Jak donosi Biełsat:
“Nadejdzie białoruski czas!”. Reportaż z Dziadów w Warszawie
Białorusini mieszkający w Warszawie przeszli marszem pamięci ulicami stolicy Polski.
Publicznie Dziady zaczęły być obchodzone na Białorusi w roku 1987. Organizatorem pierwszego marszu w Mińsku były wspólnoty “Tutejszyja” i “Tałaka”, a wniosek na przeprowadzenie składał noblista Aleś Bialacki. W lipcu 1988 r. Zianon Paźniak i Jauhien Szmyhalou opublikowali artykuł pt. “Kuropaty – droga śmierci” (Kuropaty – uroczysko na skraju Mińska, na którym odkryte zostały masowe groby ludzi rozstrzelanych przez NKWD w latach 1937–1941). Tego samego roku w celu oddania czci ofiarom represji stalinowskich w Mińsku wyszło ponad 10 tys. Białorusinów. Akcja została rozpędzona przez armatki wodne, a także przy użyciu gazu łzawiącego.

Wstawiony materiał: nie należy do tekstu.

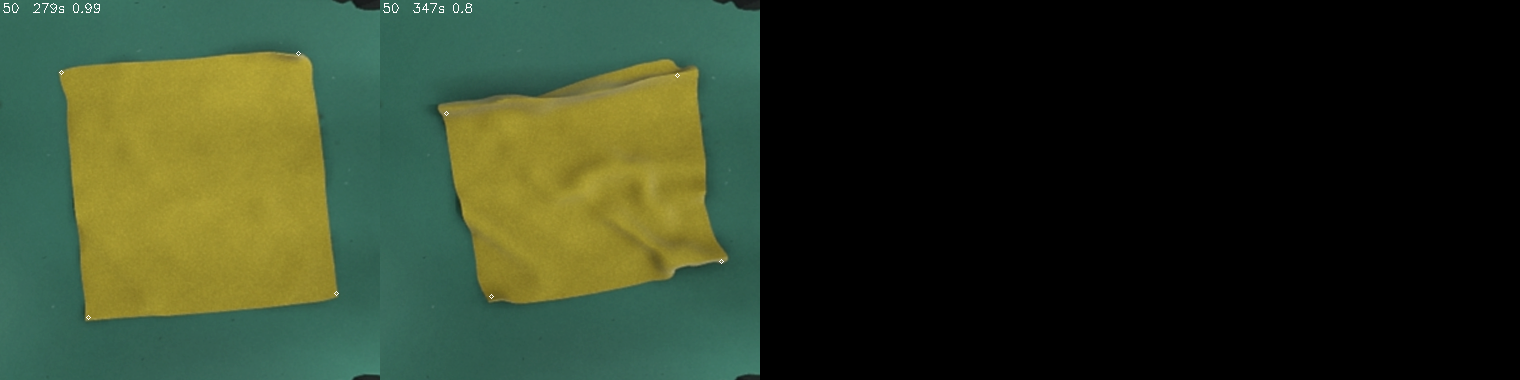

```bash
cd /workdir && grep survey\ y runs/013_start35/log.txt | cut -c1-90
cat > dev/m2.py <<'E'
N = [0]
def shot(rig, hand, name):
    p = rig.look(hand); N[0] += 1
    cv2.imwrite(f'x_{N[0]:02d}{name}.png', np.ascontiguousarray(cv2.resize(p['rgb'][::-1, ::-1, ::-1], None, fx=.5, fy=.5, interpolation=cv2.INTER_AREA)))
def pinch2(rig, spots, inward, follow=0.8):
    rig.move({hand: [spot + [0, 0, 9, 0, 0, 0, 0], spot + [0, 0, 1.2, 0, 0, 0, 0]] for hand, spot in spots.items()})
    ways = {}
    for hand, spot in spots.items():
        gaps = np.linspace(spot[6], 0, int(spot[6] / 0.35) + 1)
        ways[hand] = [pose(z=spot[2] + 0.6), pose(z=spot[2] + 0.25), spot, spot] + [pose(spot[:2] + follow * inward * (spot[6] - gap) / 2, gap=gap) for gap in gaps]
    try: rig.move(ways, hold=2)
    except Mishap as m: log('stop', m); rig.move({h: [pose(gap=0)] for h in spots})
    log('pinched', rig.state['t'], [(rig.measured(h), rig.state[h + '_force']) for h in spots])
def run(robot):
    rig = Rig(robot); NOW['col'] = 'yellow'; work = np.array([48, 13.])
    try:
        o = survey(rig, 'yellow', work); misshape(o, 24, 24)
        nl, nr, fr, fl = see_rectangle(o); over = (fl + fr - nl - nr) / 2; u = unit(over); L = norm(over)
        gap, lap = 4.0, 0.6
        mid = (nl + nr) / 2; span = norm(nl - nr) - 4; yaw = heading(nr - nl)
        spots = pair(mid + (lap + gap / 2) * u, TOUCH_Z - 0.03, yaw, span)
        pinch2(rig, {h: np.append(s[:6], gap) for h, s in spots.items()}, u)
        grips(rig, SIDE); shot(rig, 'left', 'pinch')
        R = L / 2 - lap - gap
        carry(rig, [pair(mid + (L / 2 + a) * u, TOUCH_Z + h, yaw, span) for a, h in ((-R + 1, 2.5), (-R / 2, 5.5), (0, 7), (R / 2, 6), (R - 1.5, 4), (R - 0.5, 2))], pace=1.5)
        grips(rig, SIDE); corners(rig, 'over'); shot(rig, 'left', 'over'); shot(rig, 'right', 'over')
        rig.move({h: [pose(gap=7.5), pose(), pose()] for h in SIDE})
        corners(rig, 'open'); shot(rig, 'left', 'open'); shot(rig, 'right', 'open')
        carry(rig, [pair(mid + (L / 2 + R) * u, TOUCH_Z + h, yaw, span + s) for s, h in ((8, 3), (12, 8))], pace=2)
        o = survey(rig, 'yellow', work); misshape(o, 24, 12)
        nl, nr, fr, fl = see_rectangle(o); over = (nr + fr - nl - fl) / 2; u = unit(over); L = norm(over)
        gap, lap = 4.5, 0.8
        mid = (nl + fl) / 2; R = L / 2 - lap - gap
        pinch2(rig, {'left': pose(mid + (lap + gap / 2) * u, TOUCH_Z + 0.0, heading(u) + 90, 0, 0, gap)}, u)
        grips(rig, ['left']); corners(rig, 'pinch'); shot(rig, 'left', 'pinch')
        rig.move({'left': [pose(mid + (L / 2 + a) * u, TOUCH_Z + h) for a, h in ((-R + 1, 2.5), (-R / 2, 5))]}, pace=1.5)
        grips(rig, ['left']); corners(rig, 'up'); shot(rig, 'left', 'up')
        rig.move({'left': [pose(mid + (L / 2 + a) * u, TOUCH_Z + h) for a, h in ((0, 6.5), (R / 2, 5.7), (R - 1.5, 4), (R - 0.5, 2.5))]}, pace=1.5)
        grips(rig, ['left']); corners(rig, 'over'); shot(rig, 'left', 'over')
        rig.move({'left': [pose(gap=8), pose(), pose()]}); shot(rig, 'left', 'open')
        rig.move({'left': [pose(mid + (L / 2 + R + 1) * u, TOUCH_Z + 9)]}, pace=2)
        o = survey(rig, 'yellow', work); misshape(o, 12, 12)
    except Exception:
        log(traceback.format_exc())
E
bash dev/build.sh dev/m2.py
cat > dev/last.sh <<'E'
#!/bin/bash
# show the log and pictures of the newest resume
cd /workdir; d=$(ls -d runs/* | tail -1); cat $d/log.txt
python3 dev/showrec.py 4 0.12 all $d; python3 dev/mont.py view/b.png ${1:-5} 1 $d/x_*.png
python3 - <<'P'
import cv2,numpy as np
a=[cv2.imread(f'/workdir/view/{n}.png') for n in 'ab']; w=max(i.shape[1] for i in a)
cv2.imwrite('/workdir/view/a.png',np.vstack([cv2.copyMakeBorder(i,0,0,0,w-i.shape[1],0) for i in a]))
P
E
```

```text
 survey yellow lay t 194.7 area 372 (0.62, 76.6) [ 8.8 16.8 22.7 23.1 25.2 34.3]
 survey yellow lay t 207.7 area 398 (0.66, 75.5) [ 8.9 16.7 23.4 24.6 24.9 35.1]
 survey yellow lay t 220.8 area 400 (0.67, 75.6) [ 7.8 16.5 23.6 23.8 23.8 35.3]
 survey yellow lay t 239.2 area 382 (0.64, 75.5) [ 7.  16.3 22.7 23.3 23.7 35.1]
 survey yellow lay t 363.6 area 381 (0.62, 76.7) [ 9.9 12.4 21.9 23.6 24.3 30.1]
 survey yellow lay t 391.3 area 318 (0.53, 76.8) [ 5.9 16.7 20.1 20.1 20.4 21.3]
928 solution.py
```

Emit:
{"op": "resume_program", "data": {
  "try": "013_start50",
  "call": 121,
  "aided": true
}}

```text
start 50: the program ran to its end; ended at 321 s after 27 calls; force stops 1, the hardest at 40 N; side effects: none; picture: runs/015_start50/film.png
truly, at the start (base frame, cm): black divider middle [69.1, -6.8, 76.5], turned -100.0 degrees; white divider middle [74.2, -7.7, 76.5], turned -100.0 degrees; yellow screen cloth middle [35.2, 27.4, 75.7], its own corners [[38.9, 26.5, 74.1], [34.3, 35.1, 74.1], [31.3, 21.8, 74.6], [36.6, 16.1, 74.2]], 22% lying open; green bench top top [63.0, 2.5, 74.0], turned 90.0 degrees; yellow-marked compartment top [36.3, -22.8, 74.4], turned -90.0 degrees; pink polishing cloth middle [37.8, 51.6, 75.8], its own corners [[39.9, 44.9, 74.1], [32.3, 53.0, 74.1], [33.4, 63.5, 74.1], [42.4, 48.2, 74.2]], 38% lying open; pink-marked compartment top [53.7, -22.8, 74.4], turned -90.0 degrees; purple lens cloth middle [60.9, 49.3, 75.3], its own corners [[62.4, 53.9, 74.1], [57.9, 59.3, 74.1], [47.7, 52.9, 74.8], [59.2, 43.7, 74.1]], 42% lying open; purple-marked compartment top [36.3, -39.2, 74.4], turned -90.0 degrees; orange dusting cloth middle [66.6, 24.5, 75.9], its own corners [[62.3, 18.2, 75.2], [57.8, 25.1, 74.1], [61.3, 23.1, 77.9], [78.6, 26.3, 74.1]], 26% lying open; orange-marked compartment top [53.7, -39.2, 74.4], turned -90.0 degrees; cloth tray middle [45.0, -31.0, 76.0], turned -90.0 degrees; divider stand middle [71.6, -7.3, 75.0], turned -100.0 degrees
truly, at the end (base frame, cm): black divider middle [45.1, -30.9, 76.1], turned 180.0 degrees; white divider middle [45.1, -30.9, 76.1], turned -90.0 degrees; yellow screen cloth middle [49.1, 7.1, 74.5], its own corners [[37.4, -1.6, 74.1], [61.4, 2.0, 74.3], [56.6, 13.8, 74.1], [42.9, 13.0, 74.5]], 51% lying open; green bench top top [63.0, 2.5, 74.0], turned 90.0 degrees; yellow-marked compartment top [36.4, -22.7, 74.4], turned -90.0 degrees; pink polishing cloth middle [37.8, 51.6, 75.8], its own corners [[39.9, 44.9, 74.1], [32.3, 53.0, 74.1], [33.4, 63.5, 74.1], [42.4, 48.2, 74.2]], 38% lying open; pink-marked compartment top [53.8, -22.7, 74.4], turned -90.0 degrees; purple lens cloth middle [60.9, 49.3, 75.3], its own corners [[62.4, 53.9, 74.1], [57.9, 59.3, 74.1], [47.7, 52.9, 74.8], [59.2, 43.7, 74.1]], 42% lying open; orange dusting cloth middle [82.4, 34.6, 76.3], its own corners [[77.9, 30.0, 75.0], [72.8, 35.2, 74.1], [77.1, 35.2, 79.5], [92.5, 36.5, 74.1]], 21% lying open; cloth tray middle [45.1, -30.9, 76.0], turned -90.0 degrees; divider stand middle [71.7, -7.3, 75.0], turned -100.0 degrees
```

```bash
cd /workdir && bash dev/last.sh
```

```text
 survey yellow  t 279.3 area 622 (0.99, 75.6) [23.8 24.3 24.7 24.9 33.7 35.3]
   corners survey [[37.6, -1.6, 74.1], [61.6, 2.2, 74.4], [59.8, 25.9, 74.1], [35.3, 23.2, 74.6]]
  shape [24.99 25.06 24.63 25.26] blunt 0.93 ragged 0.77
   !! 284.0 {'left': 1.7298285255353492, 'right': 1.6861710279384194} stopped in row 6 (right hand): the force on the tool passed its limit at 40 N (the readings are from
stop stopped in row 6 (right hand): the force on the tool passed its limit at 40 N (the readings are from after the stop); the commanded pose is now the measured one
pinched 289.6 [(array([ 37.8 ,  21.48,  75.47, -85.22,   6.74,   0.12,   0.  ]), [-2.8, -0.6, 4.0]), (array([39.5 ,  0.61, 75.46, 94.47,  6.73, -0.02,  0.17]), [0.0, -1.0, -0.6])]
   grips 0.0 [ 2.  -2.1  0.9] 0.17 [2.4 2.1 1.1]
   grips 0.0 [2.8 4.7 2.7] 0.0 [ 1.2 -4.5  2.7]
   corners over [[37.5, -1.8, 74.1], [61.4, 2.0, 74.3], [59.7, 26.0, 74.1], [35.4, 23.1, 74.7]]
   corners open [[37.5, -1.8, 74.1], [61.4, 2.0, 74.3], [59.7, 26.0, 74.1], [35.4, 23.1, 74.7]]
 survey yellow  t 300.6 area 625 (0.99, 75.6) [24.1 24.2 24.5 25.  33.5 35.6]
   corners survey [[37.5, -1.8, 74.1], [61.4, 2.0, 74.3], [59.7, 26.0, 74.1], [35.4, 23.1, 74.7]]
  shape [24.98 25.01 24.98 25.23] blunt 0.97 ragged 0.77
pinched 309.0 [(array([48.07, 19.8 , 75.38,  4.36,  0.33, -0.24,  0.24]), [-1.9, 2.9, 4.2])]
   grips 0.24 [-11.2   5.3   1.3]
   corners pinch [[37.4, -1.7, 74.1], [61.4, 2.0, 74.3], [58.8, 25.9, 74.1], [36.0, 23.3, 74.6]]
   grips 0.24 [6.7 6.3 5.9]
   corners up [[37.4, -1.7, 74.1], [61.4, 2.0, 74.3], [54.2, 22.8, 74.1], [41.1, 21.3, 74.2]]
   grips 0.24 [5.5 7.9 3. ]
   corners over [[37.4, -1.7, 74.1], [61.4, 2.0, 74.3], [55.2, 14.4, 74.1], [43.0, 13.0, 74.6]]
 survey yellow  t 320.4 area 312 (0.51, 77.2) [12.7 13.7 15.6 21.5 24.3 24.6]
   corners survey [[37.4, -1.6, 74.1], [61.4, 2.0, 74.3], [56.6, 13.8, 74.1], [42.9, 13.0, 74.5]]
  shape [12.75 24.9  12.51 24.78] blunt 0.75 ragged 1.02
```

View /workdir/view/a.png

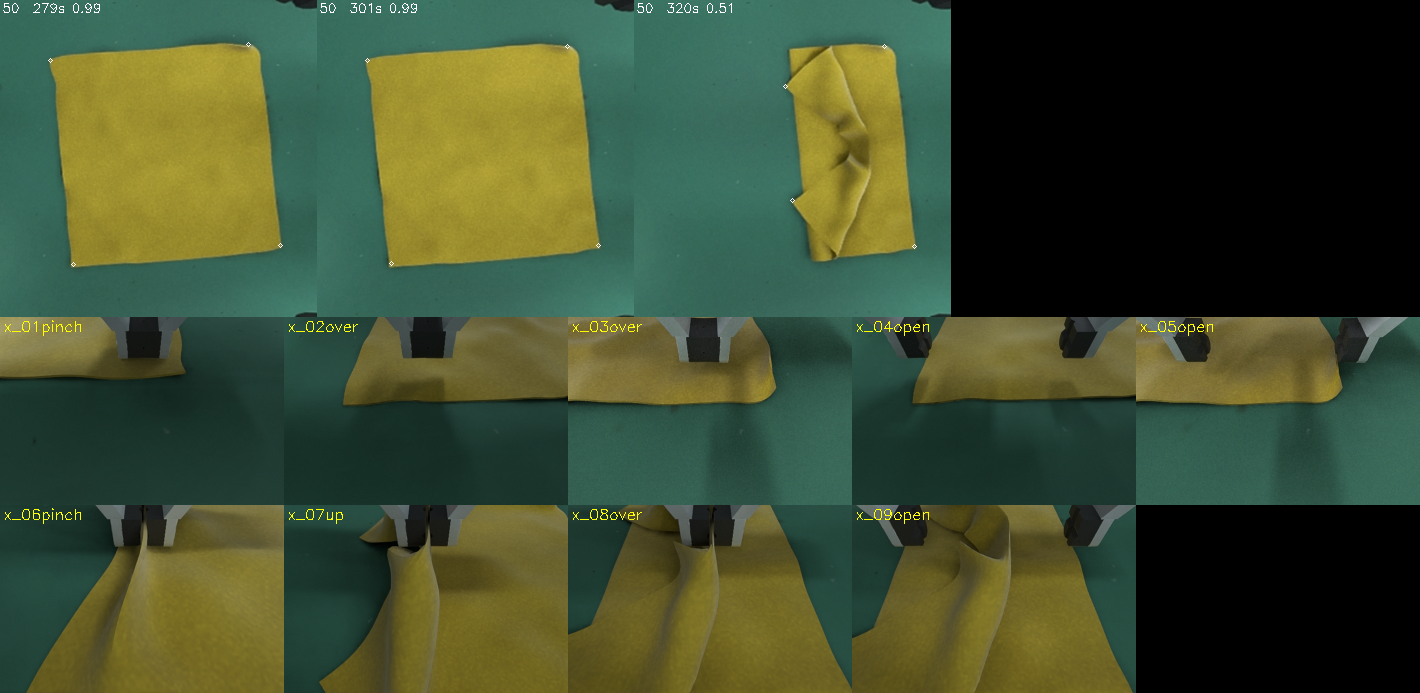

Tam po raz pierwszy w nowej historii Białorusi została otwarcie podniesiona flaga biało-czerwono-biała. Jak powiedział Zianon Paźniak, na Dziady w tym roku szły tłumy, a wracał już naród białoruski – wspominał później białoruski obrońca praw człowieka i laureat Pokojowej Nagrody Nobla Aleś Bialacki.
Podczas tegorocznego marszu do Białorusinów przemówił m.in. katolicki ksiądz Wiaczasłau Barok.
– Jeśli mówimy o jakiejś jasnej przyszłości i jeśli szukamy w niej zwycięstwa, ważne jest, by pokonać mankurta (termin pochodzący z mitologii Kirgistanu odnoszący się do bezwolnego, otępiałego, posłusznego niewolnika) w swoim sercu […] Polubcie swoją historię, swoją ziemię, zacznijcie mówić w ojczystym języku – białoruskim – nawet kiedy mieszkacie tutaj! – powiedział duchowny.
Uczestnicy akcji trzymali portrety ofiar reżimu – Alesia Puszkina, Witolda Aszurka, Mikałaja Klimowicza, Ihara Lednika i innych.
Przedstawicielka Zjednoczonego Gabinetu Przejściowego ds. Odrodzenia Narodowego Alina Kouszyk wspomniała m.in. o zmarłym w październiku 22-letnim więźniu politycznym Dmitriju Szletgauerze. Pamięć wszystkich zabitych przez reżim ofiarach uczczono minutą ciszy.
– Niech te śmierci nie idą na marne. Niech przypominają nam, że póki co najmniej jedna osoba zostaje za kratami, nie możemy zatrzymać się – podkreśliła Alina Kouszyk.
Oprócz portretów ofiar reżimu uczestnicy nieśli także portrety poległych w walce o Ukrainę białoruskich ochotników.
Prośmy naszych Dziadów, żeby nam pomogli. Chociaż nasza przyszłość zależy tylko od nas, którzy żyją! – powiedział zastępca Swiatłany Cichanouskiej, kierownik Narodowego Zarządu Antykryzysowego Białorusi Paweł Łatuszka.
Akcję zakończono wspólnym wykonaniem hymnu Pahonia (Pogoń).
Zmicier Mirasz, JM / belsat.eu
#Nadejdzie #białoruski #czas #Reportaż #Dziadów #Warszawie..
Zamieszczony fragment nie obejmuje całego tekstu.